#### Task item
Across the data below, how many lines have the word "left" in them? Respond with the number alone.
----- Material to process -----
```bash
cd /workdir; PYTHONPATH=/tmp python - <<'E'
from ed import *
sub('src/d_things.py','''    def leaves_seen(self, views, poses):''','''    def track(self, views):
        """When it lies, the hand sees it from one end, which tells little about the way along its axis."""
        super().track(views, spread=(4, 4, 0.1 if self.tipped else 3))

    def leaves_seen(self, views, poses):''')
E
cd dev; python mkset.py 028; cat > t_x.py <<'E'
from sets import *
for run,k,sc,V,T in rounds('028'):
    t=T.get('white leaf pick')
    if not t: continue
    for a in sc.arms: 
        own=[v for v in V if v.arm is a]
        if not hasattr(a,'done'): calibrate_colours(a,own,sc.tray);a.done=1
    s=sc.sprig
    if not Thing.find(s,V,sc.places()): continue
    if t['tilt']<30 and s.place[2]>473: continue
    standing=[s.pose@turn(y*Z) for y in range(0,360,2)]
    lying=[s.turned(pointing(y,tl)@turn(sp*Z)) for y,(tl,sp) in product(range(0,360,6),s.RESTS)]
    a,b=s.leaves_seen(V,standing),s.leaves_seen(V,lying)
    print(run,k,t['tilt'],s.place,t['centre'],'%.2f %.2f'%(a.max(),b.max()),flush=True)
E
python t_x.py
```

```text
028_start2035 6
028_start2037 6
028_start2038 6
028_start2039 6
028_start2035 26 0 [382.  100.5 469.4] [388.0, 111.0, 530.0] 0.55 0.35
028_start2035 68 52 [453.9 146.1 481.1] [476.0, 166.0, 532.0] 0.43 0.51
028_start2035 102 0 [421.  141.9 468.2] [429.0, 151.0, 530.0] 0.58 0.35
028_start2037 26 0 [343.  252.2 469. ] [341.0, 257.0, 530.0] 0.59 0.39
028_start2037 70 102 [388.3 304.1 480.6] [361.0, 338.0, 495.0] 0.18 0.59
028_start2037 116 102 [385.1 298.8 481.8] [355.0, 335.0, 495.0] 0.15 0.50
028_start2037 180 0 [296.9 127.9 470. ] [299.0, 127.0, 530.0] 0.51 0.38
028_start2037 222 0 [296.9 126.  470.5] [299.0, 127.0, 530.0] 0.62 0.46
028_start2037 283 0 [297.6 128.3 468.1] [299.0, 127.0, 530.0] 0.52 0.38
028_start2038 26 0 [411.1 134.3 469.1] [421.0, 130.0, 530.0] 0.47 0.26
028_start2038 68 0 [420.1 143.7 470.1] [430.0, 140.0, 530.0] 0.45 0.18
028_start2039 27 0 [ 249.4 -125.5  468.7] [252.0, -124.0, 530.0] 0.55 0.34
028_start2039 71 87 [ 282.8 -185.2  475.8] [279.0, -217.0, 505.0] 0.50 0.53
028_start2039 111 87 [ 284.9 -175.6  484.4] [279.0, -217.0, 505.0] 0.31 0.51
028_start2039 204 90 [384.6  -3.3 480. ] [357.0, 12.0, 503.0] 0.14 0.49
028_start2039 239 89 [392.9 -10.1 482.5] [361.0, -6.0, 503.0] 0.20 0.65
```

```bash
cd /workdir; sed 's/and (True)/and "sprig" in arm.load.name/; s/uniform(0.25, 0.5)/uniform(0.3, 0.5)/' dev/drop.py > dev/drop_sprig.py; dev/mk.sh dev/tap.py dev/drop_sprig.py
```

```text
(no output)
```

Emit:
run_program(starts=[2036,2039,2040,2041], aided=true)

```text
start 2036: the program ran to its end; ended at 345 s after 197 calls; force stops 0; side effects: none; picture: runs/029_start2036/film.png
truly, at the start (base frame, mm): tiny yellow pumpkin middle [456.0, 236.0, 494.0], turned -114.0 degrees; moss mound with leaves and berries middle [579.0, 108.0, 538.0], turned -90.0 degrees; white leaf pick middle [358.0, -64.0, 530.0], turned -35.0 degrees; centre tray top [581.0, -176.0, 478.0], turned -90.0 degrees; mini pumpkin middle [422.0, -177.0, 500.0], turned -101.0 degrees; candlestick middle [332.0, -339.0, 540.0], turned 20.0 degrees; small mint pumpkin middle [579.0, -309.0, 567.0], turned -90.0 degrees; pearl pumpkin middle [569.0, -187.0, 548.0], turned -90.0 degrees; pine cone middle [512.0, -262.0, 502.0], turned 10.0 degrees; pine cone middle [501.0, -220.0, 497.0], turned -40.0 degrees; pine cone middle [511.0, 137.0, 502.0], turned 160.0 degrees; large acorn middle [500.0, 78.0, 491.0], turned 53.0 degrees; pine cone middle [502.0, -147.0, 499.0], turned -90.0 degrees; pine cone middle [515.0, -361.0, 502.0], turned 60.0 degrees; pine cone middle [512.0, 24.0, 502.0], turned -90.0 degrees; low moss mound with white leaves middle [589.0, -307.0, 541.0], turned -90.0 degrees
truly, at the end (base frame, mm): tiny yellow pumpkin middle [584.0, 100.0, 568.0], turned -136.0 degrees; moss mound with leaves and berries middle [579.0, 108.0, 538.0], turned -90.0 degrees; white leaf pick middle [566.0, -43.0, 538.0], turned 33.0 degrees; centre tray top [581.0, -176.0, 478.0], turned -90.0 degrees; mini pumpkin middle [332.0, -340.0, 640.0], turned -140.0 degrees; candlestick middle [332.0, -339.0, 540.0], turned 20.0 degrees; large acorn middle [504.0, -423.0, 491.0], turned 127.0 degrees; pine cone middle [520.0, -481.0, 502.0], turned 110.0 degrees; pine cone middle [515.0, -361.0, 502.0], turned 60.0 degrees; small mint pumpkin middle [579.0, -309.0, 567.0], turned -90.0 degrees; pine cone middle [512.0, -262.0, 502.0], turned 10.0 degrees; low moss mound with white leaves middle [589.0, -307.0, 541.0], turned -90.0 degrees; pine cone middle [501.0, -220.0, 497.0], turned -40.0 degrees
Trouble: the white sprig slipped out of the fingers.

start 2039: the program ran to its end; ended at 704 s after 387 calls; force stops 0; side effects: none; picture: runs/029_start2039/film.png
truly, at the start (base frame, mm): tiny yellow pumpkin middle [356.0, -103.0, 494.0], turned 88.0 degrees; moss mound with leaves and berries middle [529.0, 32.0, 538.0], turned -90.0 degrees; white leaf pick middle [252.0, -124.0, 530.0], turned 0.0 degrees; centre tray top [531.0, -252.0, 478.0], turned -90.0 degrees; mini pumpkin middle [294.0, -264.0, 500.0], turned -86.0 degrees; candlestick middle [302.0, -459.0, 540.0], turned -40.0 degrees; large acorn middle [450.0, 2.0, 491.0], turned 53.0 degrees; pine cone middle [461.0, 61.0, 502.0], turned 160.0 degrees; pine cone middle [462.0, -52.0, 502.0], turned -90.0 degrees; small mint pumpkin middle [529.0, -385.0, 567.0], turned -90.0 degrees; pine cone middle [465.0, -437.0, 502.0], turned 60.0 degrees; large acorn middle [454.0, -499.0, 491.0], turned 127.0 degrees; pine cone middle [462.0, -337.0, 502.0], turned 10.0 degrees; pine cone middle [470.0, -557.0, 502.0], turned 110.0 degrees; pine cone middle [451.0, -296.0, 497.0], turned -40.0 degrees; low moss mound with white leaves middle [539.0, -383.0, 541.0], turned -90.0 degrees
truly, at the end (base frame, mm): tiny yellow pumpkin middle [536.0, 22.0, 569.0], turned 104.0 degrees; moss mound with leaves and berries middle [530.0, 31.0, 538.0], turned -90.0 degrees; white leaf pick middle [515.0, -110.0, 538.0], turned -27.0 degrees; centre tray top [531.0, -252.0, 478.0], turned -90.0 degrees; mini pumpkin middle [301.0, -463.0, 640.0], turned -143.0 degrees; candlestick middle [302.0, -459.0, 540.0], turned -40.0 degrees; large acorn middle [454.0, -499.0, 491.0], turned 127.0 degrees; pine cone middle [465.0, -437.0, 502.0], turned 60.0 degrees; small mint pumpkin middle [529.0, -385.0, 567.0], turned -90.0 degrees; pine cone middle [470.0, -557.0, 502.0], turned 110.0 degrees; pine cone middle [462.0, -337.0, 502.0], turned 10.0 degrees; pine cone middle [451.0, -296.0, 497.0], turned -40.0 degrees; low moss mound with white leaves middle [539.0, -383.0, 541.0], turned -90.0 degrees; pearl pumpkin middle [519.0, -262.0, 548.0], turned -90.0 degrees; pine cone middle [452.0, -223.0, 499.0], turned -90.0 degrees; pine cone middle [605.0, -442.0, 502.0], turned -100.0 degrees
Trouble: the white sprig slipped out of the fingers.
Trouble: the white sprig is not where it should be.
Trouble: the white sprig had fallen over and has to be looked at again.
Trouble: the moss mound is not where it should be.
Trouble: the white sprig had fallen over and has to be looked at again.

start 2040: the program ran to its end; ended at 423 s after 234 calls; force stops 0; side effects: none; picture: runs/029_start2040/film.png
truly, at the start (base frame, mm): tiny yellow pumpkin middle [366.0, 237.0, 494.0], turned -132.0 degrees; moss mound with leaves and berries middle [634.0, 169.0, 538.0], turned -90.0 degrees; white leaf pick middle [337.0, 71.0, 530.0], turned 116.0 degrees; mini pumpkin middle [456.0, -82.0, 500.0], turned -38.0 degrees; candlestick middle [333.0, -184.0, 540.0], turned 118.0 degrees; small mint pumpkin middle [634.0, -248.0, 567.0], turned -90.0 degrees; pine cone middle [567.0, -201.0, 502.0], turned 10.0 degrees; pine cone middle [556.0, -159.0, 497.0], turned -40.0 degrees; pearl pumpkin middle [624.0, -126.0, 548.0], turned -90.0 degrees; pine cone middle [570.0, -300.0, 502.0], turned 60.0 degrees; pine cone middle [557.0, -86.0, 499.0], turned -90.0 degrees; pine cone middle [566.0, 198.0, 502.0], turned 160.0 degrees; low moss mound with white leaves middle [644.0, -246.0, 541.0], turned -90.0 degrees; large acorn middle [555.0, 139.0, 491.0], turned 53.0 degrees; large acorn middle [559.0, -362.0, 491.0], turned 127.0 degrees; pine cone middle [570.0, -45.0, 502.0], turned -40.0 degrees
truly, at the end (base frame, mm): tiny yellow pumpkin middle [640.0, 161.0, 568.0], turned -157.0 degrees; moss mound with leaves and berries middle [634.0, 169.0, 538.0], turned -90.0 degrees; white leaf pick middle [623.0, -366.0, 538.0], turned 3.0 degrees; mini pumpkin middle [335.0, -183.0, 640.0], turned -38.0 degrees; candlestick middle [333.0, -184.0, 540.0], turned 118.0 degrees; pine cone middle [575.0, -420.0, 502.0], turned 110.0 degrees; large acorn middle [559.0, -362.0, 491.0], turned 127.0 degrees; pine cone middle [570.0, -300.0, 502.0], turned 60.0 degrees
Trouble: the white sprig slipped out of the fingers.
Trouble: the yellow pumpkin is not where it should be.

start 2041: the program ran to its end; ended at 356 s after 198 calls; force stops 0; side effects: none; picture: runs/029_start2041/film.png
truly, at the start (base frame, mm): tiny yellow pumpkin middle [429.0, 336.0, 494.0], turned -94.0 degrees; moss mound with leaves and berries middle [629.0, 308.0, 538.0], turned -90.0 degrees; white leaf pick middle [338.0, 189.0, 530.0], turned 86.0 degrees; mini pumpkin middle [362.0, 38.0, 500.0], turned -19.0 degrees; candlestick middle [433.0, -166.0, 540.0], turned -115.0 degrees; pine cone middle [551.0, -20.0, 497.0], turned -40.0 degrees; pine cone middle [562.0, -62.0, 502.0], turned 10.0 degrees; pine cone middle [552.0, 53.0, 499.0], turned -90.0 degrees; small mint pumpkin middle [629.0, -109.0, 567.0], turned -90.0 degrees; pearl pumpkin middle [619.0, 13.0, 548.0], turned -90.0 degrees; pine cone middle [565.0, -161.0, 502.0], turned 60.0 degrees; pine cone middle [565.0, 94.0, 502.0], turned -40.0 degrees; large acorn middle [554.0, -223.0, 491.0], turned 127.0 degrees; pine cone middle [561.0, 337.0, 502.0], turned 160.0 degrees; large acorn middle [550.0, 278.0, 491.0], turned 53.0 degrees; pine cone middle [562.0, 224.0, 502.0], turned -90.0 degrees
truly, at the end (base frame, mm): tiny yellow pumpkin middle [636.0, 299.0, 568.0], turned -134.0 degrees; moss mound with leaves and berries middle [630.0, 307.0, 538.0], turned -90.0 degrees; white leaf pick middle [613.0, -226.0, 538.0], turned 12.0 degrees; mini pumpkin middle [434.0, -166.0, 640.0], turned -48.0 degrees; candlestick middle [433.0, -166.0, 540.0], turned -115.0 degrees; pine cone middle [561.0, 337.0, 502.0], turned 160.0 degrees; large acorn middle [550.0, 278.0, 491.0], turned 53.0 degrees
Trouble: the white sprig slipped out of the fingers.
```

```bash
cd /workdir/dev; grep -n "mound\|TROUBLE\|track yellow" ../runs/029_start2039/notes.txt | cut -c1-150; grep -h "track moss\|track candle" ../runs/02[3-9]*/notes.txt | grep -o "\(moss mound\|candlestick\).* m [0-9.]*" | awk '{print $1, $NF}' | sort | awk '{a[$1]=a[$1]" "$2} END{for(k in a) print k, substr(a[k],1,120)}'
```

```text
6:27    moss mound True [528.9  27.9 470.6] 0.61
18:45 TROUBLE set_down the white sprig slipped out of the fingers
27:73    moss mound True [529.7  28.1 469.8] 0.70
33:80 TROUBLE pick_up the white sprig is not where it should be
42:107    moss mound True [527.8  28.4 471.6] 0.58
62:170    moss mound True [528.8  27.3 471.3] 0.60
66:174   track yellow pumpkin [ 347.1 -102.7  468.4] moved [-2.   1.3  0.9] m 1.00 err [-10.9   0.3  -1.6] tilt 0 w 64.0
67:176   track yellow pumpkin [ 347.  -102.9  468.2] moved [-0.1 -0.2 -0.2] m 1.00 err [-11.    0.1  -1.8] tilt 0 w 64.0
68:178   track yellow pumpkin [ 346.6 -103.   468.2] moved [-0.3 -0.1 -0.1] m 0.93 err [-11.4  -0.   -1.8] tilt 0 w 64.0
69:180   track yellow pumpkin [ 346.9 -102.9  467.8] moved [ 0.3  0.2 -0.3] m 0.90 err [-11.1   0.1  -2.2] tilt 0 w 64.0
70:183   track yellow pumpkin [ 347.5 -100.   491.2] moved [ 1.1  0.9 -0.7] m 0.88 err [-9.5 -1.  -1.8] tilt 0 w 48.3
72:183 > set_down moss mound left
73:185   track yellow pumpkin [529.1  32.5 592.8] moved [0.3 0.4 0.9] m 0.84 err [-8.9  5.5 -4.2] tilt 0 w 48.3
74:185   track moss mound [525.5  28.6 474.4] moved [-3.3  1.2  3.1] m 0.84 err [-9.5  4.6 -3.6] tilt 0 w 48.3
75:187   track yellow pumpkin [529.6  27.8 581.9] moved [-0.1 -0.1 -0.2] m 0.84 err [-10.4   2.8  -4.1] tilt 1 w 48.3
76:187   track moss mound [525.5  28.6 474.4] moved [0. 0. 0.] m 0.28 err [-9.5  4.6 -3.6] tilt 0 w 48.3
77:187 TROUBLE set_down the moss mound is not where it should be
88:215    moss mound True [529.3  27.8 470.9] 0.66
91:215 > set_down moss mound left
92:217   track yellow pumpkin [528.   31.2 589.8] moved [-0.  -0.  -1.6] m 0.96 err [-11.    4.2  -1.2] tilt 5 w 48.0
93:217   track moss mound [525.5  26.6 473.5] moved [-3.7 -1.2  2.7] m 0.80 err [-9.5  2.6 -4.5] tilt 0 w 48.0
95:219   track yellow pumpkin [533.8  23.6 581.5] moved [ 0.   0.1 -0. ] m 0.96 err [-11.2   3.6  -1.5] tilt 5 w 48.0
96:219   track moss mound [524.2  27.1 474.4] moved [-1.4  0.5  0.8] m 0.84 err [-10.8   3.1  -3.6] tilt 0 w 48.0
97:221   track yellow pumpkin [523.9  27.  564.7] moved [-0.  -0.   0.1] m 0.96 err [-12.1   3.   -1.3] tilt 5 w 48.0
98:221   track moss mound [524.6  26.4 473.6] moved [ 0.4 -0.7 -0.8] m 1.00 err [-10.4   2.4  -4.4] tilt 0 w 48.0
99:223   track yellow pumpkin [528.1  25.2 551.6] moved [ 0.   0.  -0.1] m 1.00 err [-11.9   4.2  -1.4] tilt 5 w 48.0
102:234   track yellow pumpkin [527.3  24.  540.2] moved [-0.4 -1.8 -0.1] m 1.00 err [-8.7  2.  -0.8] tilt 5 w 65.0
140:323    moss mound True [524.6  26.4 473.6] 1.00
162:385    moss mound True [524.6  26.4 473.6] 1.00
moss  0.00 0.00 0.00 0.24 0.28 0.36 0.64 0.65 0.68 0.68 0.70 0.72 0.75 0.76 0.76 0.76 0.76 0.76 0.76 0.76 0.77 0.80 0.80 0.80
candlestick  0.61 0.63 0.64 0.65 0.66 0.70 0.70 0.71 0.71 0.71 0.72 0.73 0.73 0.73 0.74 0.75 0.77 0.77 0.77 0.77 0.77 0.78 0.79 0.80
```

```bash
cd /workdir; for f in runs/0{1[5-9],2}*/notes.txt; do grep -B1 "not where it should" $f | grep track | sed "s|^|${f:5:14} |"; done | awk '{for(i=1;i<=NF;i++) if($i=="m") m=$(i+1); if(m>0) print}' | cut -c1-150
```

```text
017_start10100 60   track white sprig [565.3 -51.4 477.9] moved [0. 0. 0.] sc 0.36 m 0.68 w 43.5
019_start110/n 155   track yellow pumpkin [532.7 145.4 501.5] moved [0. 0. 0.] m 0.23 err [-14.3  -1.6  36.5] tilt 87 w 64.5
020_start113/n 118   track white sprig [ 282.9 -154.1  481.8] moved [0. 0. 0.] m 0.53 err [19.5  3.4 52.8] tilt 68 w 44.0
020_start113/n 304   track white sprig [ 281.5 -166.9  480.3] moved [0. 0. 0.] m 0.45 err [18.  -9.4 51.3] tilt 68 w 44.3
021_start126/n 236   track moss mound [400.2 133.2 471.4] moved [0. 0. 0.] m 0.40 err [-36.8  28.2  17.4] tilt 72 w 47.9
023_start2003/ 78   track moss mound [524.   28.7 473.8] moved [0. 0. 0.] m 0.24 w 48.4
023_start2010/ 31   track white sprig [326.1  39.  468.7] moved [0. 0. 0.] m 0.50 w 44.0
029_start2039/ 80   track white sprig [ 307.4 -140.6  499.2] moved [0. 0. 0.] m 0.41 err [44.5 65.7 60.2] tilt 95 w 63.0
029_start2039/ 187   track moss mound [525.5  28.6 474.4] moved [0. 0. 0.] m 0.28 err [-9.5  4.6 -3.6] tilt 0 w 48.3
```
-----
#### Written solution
2